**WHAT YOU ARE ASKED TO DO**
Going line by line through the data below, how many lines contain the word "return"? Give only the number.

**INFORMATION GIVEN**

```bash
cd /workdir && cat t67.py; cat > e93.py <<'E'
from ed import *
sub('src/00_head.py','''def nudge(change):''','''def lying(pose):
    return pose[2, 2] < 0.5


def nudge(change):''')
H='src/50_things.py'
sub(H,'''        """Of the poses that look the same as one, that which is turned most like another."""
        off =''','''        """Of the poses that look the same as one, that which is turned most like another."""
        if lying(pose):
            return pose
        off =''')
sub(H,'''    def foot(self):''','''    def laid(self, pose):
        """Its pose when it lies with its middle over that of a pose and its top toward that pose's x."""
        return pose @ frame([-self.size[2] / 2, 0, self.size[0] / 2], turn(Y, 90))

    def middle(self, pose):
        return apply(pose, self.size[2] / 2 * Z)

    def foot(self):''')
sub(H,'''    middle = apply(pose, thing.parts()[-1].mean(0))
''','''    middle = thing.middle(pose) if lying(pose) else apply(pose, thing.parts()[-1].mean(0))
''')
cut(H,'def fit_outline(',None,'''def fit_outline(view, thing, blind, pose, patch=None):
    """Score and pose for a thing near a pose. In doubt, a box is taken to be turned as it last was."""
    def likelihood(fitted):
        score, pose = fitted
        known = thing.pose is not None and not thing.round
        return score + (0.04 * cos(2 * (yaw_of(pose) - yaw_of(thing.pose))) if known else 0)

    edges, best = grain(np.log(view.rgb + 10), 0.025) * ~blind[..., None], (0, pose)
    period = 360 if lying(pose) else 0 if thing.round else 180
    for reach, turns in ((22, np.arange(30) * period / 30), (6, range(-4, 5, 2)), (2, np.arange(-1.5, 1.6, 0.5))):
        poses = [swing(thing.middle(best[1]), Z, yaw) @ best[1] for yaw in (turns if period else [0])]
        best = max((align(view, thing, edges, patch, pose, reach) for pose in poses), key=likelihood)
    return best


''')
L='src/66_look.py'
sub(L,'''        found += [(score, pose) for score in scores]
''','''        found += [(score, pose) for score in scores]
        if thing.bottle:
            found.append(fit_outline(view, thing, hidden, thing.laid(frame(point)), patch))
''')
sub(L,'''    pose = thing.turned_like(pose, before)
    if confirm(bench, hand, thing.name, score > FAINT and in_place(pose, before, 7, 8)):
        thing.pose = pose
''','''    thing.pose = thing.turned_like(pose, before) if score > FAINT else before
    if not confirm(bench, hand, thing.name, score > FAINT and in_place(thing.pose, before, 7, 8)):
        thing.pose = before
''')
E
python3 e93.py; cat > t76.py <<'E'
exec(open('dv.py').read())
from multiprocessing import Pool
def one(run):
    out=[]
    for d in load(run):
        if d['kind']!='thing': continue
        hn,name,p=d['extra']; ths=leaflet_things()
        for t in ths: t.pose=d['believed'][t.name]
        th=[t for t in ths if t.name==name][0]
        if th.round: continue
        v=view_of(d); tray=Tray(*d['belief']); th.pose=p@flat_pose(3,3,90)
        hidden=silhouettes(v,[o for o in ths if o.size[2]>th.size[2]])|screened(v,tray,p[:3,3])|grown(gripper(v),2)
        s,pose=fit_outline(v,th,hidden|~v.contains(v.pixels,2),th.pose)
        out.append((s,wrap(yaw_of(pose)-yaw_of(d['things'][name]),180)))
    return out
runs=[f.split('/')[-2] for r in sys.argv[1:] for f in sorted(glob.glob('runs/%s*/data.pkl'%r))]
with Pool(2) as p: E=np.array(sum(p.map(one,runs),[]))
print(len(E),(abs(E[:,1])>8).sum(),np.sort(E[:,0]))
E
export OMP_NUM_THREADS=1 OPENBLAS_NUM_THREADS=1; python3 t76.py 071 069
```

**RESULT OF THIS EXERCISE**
7